Initially, the Rev. Mossell preached at St. Peter's Haytian Union Methodist Episcopal Church, but the next year he set up his own church, St. Paul's AME. Mary Mossell's efforts were integral in the success of the mission. She taught Sunday school, opened a day school, formed a Christian Musical Association which performed concerts, sang French translations of religious songs, and held a concert to raise funds to send five converts (including future AME Bishop John Hurst (1863-1930)) to study for the ministry at Wilberforce University. Her musical and linguistic talents allowed her do outreach to the Haitian elite, including composing original works in French and Creole that have, unfortunately, mostly been lost. They included "La grande marche" (dedicated to Haitian President Lysius Salomon) and "Le boquet" (dedicated to General François Denys Légitime).

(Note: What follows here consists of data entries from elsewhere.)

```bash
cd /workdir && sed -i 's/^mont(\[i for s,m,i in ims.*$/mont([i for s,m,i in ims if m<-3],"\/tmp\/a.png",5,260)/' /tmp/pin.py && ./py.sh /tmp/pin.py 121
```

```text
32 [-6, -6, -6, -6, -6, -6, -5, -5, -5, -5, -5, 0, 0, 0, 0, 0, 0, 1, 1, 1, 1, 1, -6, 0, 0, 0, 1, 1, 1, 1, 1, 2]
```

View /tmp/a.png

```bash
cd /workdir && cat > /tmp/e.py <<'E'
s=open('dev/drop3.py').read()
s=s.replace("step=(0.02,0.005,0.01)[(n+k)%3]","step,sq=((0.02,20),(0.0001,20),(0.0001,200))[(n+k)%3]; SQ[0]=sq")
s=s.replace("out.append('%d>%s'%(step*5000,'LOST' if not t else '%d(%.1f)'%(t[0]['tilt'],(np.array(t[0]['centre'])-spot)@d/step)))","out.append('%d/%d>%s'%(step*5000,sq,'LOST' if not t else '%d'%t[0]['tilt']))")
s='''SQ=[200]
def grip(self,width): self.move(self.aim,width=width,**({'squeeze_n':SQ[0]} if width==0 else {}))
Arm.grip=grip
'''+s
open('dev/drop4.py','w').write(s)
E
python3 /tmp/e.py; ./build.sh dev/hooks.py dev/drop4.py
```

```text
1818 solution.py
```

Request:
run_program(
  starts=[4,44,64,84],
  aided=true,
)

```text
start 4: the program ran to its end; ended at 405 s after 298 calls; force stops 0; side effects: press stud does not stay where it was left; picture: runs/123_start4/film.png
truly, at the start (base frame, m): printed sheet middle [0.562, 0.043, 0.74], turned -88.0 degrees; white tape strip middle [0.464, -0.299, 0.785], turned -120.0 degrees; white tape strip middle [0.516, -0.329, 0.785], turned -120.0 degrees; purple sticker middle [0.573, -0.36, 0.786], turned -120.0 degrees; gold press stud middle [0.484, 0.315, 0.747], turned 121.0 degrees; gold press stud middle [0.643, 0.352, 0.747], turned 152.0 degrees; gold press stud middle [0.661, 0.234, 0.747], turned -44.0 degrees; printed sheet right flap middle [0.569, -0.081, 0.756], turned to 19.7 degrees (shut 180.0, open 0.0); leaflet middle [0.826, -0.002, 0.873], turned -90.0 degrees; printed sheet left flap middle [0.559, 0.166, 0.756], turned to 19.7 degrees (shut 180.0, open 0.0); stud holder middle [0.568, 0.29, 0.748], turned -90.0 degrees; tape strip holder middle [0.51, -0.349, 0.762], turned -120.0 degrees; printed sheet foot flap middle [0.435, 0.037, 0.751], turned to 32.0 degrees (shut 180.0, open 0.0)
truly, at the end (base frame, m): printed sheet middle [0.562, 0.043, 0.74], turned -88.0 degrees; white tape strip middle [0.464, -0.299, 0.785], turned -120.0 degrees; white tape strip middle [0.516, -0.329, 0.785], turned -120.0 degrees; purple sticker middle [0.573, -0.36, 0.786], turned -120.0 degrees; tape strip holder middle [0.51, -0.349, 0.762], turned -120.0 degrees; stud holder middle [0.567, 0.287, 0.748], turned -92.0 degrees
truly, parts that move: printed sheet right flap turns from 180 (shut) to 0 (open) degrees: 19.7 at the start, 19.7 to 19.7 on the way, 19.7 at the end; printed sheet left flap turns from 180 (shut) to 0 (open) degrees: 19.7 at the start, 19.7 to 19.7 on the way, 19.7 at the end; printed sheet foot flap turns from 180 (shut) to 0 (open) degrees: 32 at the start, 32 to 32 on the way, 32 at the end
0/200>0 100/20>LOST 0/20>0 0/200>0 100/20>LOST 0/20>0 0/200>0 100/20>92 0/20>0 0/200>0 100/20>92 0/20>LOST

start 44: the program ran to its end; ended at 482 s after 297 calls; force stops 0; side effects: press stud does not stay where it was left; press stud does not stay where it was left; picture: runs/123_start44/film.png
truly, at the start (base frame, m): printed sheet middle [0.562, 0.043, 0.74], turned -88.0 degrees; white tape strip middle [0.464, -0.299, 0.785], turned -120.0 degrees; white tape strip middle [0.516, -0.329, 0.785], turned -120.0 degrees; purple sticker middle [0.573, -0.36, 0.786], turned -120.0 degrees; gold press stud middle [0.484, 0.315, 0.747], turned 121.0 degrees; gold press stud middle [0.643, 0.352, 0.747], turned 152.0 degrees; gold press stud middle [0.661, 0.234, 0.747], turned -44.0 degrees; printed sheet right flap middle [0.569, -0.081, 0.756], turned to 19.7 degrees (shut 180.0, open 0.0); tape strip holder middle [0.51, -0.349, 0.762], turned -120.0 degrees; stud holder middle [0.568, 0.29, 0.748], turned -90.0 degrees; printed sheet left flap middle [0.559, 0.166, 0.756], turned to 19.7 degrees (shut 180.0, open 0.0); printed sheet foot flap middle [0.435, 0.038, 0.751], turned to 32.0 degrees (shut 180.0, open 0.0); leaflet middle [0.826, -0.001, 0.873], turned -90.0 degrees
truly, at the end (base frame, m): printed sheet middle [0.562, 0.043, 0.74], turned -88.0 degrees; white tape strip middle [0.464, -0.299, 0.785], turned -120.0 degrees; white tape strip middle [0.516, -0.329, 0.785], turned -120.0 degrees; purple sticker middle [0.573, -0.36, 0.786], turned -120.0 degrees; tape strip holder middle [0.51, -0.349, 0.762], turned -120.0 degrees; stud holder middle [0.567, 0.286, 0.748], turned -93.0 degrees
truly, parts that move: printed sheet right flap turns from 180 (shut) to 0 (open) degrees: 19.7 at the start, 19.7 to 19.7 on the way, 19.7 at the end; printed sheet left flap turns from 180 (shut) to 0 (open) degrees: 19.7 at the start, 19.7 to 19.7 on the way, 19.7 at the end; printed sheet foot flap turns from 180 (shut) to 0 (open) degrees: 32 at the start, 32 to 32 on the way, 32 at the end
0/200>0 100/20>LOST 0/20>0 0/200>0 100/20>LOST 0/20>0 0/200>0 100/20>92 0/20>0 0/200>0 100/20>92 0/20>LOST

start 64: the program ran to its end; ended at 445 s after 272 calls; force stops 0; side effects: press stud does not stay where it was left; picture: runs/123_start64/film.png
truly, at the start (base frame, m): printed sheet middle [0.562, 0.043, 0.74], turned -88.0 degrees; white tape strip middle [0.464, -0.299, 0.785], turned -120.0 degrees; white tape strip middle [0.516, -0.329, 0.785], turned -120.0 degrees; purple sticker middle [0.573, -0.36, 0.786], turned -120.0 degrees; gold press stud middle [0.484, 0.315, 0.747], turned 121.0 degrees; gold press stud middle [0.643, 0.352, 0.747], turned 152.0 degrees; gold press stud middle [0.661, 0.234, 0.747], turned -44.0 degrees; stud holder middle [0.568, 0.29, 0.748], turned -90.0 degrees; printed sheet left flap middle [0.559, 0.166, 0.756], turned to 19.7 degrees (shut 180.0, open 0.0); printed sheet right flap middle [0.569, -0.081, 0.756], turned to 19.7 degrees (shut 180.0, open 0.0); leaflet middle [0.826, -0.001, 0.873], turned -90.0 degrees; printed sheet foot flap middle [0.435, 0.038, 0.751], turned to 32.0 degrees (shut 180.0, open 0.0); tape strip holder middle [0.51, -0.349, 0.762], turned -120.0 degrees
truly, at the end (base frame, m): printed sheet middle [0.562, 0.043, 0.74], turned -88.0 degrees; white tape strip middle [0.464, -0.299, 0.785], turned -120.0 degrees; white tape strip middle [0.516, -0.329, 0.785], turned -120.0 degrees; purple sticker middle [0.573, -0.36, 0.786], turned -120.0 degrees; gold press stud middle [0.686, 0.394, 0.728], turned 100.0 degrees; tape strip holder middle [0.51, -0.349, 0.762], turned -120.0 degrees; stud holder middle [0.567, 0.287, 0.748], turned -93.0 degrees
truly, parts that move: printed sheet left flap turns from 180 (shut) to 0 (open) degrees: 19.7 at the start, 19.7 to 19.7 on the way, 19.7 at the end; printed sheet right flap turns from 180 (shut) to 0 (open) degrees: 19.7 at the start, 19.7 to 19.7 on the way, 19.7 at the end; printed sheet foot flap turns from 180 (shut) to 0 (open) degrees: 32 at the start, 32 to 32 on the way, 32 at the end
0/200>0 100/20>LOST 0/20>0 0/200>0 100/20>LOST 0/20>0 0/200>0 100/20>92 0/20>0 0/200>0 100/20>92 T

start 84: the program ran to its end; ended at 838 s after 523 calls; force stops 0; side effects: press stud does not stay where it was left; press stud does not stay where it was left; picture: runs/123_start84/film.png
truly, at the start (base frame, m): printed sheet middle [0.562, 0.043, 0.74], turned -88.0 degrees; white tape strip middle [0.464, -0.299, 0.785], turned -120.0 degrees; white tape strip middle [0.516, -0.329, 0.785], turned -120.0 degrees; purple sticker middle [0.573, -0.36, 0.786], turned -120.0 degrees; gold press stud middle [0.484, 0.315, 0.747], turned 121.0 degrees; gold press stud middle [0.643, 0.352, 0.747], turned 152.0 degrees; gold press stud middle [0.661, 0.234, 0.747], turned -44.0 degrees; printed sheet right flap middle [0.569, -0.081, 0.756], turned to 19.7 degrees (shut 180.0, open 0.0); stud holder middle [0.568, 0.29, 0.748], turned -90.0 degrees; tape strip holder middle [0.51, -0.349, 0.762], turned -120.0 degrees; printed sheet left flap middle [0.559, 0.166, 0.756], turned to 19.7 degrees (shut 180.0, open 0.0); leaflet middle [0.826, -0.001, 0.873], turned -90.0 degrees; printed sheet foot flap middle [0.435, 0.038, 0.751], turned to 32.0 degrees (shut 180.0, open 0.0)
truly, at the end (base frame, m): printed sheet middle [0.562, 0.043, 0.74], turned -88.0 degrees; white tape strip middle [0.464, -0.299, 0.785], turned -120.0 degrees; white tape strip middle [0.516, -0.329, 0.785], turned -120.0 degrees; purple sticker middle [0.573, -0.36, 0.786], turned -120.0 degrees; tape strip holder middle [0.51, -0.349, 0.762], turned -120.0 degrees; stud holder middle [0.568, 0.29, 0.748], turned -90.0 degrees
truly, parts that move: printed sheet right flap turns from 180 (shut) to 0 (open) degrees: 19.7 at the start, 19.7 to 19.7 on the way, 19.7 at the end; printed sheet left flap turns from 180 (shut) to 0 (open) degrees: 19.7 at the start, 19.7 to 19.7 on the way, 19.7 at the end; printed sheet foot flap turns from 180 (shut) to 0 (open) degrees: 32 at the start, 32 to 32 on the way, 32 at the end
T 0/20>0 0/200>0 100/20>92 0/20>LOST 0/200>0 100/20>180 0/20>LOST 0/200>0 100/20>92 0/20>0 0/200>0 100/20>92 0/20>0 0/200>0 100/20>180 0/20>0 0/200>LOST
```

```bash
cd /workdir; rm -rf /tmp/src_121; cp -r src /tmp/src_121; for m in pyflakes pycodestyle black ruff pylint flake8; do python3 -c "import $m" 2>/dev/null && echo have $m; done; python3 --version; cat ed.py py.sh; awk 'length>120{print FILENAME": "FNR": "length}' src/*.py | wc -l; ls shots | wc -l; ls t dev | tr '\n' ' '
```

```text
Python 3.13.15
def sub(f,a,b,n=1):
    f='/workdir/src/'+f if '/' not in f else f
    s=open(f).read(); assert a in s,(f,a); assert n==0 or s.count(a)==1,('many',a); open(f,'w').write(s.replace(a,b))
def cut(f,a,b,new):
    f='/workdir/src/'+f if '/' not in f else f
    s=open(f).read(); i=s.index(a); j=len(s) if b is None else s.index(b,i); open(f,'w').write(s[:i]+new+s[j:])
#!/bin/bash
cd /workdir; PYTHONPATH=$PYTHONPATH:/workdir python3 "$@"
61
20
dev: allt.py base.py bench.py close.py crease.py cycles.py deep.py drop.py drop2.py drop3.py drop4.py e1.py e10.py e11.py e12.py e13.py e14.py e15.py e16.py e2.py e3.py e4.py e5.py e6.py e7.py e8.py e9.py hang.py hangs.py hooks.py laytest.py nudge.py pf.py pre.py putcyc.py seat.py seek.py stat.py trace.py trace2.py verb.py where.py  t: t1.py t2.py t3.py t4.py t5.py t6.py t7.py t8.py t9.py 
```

Tragedy also struck the mission repeatedly. The Mossell family was all struck with yellow fever, which killed Rev. Mossell's sister Alveretta Mossell. Mossell nursed her daughter Mary through smallpox. In September 1883, the Bazelais Revolution engulfed Port-au-Prince. Armed men - accounts differ as to whether they were rebels or government soldiers - killed many people taking refuge with the Mossell's, set fire to their home, and dragged off Rev. Mossell. Somehow, a pregnant Mary Mossell was able to prevent them from killing her husband, and with assistance reached the American consulate. Mossell gave premature birth to a daughter who died eleven months later, and her other daughter was missing for four days.

The Mossells returned to Baltimore in May 1885. Mary Mossell's health was poor since she gave birth, and she died in Baltimore on June 29, 1886. She is interred in Laurel Cemetery.